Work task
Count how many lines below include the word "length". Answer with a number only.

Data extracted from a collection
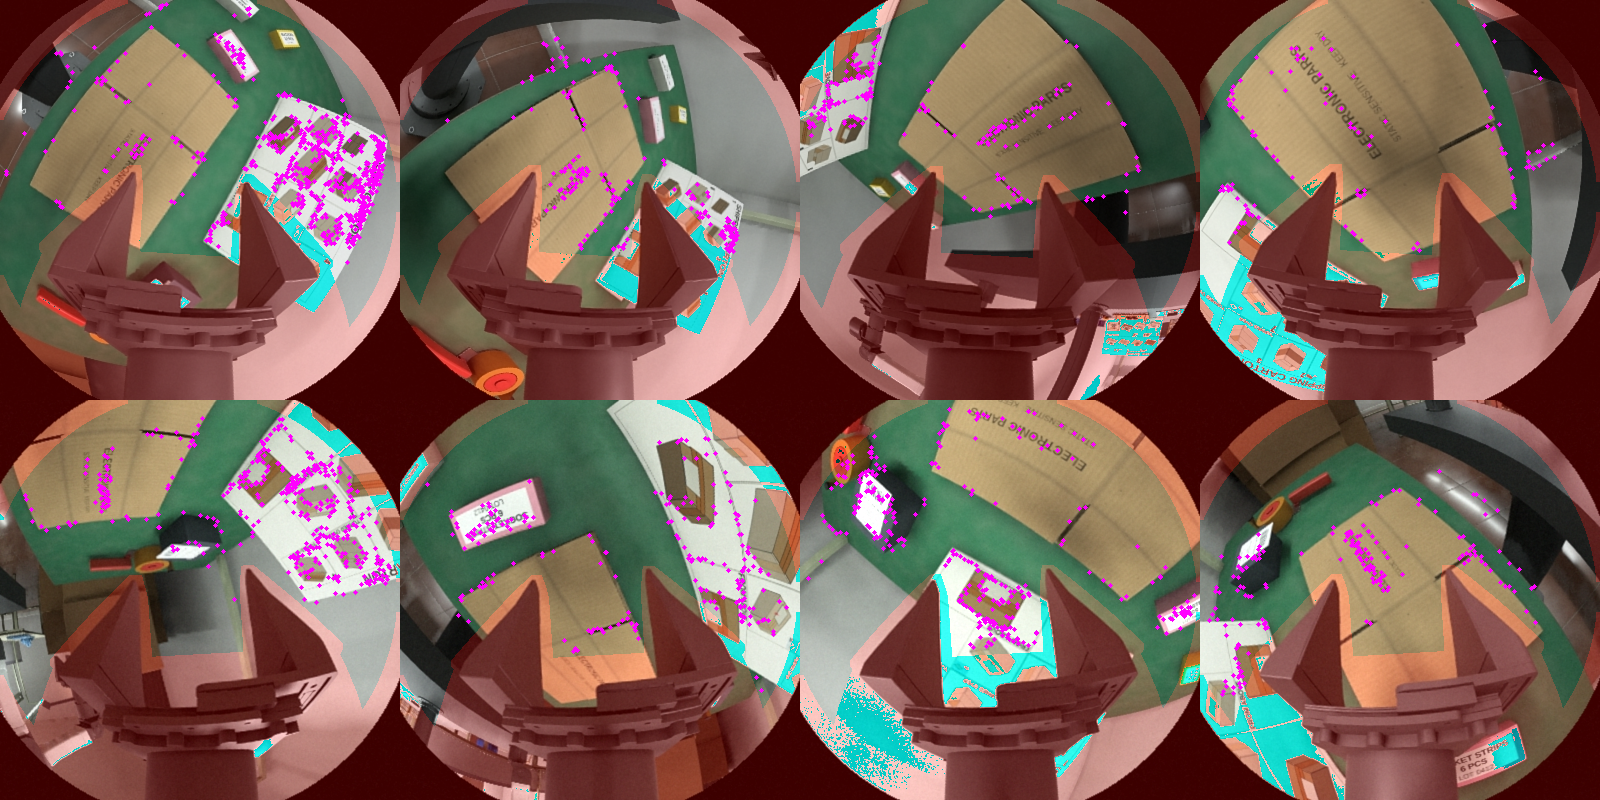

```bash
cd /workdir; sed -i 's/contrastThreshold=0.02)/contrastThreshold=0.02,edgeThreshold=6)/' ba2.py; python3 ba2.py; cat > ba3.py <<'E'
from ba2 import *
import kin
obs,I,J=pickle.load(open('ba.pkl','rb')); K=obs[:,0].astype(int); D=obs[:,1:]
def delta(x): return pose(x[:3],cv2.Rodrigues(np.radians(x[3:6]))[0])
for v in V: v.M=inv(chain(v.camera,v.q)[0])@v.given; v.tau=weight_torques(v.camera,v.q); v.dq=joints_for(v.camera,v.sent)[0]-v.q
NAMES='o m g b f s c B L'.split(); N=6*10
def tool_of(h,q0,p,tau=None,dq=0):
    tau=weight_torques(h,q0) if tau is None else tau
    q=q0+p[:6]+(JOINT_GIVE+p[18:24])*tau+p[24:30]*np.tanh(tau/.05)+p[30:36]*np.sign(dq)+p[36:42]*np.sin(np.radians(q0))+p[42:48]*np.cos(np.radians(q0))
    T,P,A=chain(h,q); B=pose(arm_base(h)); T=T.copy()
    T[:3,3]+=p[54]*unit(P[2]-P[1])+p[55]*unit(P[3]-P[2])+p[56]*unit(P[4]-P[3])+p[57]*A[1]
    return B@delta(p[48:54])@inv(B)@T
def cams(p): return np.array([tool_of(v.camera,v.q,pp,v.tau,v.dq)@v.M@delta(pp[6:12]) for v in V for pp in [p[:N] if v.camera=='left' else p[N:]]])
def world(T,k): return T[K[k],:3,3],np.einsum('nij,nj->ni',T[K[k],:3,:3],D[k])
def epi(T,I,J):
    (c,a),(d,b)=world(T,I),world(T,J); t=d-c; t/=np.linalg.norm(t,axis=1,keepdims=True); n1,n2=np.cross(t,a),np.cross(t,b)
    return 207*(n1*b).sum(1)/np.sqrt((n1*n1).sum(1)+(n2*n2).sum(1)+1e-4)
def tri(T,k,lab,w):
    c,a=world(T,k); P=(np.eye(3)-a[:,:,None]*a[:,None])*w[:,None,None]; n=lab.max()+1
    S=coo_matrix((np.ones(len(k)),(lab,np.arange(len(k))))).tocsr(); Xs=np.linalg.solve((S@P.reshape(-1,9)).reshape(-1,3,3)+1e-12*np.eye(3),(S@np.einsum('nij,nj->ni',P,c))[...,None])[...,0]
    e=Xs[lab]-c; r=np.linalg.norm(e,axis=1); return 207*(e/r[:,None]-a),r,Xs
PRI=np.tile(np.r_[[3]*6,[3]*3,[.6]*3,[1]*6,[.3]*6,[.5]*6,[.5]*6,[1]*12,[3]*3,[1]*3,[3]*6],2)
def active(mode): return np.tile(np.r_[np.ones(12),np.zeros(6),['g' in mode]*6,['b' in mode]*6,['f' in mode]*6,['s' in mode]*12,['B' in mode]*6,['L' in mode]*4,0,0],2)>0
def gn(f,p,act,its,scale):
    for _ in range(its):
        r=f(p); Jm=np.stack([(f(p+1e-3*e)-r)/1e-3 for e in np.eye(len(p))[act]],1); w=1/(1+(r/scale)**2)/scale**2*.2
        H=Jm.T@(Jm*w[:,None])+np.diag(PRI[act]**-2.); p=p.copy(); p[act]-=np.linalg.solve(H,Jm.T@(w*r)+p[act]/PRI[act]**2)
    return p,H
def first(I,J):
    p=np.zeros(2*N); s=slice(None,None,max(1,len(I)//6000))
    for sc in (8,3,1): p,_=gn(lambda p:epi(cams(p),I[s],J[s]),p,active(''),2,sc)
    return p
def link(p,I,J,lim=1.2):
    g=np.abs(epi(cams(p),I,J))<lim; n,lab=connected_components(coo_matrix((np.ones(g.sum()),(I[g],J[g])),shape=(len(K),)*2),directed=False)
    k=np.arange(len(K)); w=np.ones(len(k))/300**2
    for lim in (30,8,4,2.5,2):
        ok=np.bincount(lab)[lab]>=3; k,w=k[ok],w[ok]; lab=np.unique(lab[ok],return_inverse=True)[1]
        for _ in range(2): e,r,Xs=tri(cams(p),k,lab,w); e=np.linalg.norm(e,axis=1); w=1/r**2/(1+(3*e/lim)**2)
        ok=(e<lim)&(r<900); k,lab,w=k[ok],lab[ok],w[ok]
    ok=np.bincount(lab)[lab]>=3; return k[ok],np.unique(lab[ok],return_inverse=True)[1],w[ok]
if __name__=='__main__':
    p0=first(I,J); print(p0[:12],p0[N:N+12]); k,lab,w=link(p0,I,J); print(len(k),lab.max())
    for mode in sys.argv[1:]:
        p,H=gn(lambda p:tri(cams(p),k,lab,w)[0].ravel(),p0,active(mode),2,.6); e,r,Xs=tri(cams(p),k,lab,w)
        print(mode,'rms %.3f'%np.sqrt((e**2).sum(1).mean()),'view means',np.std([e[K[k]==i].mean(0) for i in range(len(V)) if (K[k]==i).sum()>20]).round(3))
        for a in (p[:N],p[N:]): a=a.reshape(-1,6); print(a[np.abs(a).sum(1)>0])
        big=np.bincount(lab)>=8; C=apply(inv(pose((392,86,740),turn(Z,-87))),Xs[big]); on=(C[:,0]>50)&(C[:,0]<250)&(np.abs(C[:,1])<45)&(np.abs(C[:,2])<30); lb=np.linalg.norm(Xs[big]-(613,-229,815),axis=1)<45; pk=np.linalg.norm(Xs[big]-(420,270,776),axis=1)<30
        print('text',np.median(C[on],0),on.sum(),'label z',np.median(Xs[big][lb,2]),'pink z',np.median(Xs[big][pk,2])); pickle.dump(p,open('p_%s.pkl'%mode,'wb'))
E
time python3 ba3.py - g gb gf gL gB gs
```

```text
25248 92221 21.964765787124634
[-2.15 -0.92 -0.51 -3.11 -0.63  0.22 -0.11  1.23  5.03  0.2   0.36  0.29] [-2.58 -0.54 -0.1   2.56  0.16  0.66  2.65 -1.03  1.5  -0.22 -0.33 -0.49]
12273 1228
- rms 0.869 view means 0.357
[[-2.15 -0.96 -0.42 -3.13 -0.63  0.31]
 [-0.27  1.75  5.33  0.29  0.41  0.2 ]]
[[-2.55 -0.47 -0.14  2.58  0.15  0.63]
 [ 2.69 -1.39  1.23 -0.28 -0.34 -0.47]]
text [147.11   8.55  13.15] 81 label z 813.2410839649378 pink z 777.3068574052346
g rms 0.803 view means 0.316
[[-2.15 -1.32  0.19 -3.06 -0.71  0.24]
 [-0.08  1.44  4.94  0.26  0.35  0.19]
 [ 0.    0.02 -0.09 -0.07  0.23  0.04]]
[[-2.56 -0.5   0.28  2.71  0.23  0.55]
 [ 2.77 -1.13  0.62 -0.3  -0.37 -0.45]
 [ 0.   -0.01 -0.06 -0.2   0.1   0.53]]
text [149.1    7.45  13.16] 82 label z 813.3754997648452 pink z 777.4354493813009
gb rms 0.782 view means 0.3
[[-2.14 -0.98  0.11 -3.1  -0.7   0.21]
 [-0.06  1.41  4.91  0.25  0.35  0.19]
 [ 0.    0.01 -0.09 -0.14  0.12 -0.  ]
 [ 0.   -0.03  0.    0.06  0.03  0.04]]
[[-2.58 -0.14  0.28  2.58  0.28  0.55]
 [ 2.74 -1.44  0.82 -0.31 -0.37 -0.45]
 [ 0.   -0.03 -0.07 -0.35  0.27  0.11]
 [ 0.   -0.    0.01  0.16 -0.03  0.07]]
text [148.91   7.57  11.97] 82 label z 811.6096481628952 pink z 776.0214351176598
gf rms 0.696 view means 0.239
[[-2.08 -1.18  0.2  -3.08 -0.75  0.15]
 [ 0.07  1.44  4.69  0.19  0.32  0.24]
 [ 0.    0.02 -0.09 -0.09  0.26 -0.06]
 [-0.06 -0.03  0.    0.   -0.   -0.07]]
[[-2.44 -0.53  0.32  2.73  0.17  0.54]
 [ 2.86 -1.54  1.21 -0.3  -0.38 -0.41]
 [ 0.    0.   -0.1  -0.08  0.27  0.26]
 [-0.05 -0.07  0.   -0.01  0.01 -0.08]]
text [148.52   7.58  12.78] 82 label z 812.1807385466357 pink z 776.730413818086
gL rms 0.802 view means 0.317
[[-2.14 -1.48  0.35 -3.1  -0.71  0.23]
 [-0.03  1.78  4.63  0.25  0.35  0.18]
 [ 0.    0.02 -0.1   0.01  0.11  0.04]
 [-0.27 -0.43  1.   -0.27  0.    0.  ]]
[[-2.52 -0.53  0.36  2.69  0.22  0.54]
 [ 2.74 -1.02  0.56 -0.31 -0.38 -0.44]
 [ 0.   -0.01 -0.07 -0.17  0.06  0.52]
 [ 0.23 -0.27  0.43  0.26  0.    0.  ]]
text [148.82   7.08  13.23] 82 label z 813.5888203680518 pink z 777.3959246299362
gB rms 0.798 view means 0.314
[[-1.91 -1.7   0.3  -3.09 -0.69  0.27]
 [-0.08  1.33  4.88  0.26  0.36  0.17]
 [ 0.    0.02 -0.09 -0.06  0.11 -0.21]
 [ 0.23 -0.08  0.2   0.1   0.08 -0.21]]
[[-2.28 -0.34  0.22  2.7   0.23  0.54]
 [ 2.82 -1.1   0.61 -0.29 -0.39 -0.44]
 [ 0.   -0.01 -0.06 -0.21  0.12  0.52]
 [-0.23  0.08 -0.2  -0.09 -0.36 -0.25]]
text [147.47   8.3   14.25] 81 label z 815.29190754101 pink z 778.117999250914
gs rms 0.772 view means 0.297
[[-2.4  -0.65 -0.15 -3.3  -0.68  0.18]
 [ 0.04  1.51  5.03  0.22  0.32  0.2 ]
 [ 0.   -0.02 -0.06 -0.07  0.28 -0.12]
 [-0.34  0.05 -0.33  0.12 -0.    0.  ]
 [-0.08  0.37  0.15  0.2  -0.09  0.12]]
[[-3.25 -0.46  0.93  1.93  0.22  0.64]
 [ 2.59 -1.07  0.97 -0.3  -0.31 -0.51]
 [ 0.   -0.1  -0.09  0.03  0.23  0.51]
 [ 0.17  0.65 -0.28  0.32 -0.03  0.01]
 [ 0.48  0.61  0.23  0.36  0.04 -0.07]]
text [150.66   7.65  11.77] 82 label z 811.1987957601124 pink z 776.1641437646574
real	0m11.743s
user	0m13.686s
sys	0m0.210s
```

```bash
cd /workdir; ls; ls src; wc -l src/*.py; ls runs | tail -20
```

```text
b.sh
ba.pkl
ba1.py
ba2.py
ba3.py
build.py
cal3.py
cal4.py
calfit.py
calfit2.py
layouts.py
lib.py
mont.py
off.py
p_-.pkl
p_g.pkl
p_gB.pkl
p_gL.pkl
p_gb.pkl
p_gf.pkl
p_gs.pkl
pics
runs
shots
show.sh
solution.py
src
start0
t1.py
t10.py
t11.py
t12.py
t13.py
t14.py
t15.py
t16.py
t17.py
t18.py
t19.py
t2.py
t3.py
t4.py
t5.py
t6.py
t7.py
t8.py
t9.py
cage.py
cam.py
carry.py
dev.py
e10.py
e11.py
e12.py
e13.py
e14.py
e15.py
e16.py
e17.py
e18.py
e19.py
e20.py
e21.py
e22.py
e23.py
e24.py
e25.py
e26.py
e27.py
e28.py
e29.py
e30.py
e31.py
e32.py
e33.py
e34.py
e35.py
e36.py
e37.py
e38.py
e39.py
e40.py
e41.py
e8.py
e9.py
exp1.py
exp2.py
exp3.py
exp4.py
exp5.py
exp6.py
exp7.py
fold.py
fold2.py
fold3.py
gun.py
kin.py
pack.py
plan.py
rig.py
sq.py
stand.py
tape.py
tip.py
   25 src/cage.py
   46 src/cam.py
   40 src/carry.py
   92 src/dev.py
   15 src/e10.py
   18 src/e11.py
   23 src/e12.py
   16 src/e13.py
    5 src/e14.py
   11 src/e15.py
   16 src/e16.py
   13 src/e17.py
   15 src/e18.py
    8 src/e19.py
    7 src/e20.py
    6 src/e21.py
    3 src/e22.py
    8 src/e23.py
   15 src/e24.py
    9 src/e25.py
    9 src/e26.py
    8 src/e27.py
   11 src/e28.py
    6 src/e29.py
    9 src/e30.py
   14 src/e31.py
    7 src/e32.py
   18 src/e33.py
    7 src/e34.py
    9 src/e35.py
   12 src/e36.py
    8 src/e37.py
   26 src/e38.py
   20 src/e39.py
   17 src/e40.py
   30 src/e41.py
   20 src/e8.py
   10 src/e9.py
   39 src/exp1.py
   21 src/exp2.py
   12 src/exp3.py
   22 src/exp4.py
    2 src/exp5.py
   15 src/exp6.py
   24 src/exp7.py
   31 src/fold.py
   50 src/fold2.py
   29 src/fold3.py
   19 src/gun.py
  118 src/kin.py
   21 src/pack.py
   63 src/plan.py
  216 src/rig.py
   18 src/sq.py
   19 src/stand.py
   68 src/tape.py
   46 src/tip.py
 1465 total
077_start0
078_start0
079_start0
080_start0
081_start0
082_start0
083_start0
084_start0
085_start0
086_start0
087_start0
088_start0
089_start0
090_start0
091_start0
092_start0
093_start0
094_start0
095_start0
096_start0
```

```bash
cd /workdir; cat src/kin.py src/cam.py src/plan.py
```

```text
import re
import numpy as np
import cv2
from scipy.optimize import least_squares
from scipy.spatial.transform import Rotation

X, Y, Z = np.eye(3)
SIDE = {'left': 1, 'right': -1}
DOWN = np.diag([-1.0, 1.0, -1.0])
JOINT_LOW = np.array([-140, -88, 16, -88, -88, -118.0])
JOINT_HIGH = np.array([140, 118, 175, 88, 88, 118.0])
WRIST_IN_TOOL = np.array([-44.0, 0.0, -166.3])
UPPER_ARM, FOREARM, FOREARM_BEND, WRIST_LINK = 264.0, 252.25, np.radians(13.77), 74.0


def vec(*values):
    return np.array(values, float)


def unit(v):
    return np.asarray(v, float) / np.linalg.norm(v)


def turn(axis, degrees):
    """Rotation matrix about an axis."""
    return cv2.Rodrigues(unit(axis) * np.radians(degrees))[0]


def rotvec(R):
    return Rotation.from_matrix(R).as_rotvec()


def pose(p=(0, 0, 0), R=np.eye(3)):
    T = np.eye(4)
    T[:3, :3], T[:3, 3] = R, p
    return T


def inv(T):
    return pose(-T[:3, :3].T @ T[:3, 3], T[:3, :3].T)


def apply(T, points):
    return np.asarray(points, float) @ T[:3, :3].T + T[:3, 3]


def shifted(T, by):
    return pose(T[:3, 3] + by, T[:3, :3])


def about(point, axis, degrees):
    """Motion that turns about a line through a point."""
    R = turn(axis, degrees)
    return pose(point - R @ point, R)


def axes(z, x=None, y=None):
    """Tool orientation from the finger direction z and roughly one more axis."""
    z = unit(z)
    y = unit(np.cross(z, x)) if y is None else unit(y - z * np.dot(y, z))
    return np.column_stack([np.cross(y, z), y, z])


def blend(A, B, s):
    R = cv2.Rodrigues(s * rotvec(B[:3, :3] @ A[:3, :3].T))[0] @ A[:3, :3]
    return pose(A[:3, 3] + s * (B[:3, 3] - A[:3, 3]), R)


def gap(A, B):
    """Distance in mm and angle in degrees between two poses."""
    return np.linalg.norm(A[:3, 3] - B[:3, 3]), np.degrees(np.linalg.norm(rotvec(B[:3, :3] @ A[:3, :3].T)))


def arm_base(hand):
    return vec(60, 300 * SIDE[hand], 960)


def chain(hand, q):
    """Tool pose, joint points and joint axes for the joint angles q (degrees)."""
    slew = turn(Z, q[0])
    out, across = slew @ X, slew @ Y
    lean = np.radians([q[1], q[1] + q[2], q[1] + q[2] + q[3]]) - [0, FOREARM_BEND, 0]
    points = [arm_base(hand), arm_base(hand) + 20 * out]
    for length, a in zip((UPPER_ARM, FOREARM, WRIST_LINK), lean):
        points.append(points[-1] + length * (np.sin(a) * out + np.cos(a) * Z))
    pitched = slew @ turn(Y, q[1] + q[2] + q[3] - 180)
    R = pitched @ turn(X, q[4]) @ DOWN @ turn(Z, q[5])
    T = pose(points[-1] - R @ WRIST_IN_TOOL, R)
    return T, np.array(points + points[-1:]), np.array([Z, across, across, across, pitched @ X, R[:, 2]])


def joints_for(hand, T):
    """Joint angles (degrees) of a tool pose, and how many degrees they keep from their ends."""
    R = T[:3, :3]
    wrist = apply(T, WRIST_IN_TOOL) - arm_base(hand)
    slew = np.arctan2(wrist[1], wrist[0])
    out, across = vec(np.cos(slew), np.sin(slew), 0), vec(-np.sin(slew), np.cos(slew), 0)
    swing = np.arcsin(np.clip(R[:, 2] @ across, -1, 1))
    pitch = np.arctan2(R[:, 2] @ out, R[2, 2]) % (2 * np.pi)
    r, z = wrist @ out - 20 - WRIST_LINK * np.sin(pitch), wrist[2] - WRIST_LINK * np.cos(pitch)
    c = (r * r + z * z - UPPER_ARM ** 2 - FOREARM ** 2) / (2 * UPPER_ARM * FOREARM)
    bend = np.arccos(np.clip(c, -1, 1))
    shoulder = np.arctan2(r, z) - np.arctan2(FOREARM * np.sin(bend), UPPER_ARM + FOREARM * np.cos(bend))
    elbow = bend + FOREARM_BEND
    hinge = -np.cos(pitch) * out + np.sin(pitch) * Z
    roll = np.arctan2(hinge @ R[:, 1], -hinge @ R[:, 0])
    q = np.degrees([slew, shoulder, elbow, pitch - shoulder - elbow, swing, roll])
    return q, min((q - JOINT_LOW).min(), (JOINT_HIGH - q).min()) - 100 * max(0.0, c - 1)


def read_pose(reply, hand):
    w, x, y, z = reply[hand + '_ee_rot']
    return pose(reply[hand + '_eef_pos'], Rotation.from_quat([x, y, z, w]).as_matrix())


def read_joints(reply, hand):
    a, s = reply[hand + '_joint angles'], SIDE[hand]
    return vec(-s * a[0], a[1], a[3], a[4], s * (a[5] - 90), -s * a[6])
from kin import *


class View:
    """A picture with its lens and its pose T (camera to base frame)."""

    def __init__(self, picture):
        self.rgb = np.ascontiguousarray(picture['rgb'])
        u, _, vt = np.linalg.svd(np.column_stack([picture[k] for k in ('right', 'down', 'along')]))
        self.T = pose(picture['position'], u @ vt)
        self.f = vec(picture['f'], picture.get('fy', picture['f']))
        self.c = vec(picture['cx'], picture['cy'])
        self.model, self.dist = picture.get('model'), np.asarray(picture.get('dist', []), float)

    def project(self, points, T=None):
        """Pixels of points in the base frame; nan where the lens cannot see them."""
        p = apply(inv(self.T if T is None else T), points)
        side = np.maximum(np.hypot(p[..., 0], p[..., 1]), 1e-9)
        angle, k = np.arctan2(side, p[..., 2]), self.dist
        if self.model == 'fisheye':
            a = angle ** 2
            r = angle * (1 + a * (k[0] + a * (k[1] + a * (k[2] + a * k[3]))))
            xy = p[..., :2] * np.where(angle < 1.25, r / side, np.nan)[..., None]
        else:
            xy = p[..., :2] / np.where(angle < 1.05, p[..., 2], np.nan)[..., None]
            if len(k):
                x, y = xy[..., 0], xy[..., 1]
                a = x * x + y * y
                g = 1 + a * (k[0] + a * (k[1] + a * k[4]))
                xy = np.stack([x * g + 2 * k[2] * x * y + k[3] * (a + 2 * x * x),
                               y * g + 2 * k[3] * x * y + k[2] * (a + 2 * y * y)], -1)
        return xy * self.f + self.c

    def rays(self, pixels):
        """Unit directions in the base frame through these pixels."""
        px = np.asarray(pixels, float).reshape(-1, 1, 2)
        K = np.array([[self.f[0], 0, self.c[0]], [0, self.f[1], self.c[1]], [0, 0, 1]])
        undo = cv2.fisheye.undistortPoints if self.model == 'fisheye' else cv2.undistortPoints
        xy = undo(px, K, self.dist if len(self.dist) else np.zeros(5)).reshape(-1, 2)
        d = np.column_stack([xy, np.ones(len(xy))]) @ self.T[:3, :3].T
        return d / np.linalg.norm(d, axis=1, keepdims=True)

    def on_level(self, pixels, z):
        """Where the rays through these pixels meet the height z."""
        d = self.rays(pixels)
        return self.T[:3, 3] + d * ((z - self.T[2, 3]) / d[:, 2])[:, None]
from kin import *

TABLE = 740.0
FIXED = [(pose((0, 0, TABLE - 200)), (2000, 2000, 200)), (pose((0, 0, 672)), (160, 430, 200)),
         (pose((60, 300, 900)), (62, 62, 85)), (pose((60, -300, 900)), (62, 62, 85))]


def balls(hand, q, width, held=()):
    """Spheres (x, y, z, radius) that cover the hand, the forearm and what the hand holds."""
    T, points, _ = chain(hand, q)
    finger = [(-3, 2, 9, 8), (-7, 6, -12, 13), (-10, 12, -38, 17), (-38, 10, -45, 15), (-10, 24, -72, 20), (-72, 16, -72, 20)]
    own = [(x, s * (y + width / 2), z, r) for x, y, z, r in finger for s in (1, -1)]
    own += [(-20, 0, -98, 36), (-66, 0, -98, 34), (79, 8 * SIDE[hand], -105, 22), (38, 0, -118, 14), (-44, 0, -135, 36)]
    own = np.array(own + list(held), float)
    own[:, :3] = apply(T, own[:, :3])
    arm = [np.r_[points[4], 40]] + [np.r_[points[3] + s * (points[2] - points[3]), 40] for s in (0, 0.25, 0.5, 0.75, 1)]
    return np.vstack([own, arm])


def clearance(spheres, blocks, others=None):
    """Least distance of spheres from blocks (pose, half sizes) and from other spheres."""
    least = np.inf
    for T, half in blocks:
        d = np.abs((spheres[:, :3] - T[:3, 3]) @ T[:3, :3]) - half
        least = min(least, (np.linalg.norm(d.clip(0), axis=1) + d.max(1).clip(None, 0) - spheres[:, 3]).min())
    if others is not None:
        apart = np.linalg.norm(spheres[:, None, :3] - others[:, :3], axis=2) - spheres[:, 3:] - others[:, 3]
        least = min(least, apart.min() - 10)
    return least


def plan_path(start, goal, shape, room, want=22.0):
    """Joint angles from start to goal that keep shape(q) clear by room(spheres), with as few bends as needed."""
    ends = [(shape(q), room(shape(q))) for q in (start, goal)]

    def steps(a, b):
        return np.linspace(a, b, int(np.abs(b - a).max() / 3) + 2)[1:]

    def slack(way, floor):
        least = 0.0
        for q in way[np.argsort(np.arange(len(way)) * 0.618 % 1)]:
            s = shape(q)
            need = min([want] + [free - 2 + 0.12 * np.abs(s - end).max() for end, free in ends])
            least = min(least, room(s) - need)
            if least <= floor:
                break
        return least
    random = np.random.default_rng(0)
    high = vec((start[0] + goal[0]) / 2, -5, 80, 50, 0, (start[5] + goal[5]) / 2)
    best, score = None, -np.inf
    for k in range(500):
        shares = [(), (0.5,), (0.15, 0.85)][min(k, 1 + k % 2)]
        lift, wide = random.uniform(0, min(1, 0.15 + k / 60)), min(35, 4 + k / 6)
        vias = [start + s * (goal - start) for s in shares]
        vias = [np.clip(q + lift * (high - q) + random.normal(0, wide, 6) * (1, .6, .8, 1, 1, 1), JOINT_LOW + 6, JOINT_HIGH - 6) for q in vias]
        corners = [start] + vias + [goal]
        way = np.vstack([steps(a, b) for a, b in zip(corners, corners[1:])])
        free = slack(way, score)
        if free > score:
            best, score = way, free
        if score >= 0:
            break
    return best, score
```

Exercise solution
2